Magnus est aussi un jeune homme très doué pour les langues. Le « Fragment 10 » le présente comme passionné par l’espagnol, la linguistique romane, le portugais et le français. Sorte d’allégorie de la Pentecôte, il utilise ce savoir linguistique pour essayer de comprendre le monde et donc ce qui est arrivé dans son enfance en plongeant dans les livres. Il ne sait pas grand chose du monde, mais ce qu’il sait est un savoir livresquexiii. C’est alors qu’en voyage à Veracruz, Magnus-Adam rencontre May et Terence et May lui offre Pedro Páramoxiv. Le personnage principal Juan Preciado recherche Pedro Páramo, son père, qu’il n’a pas connu. Magnus espérait que le roman apporterait des réponses à ses questions sur l’origine, et il trouve une réponse qui ne le satisfait guère, mais qui est la seule réponse possible alors : il est dépositaire du seul texte qui puisse lui apprendre quelque chose sur lui-mêmexv, texte qu’il rêve, approche, convoque dans ses délires, mais qu’il ne parvient jamais à garder inscrit. Voilà pourquoi le jeune homme a besoin des livres pour être ; il pense que son identité ne peut qu’avoir été écrite déjà quelque part et que ce texte un jour lui reviendra. Âgé de vingt ans, dans un acte d’auto-engendrement, le jeune homme choisit alors le nom de « Magnus » et émigre aux Etats-Unis avec May et Terence, où il devient traducteur. Le roman de Sylvie Germain semble venir achever l’entreprise romanesque qui consiste à offrir aux personnages atteints dans leur chair, un substitut textuel pour recoudre leur corps entamé. Magnus est de ces personnages qui trouvent enfin le moyen de faire échec à l’ogre et de se reconstituer physiquement grâce à la littérature.
L’histoire du texte littéraire dans Beasts renvoie pareillement le lecteur à la question du corps. Le piège est tendu, et il va falloir à Gillian se tourner vers un autre texte pour trouver les moyens de formuler sa propre parole.

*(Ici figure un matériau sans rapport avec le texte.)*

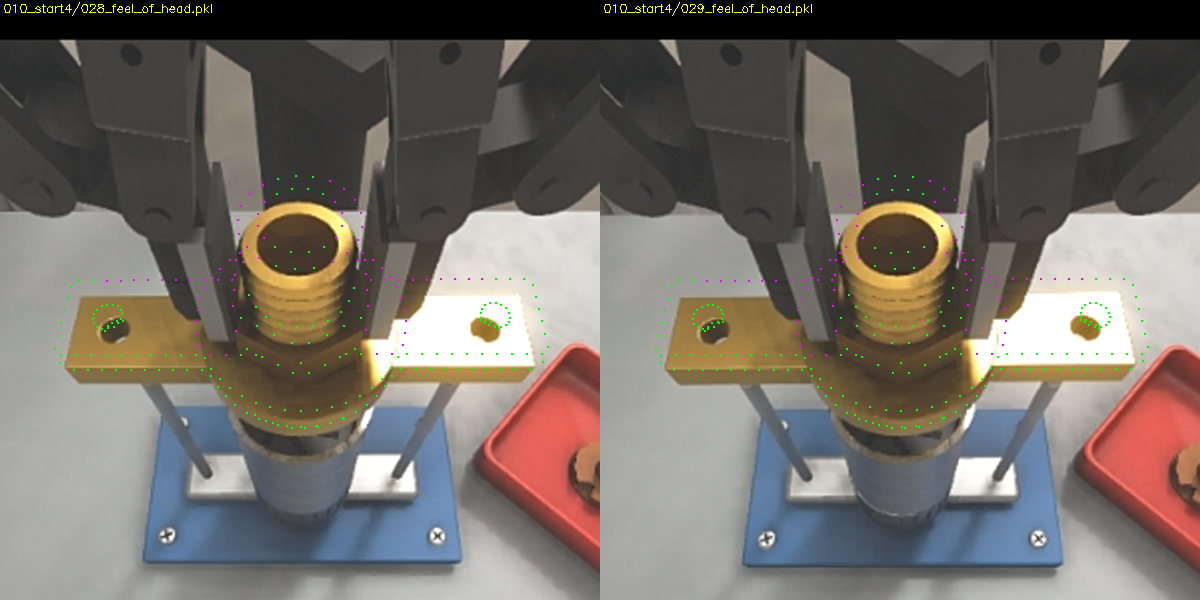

Il s’agit de l’histoire de Philomèle, tirée des Métamorphoses d’Ovide, qui va constituer la seule base stable sur laquelle elle pourra porter une réflexion et non une émotion, avant d’être reprise par le discours puis les mises en scène des monstres. Ce n’est vraiment que par son propre texte que cette héroïne-narratrice se tire des pattes de l’ogre. Le corps de la narratrice se trouve restauré quand elle finit son récit.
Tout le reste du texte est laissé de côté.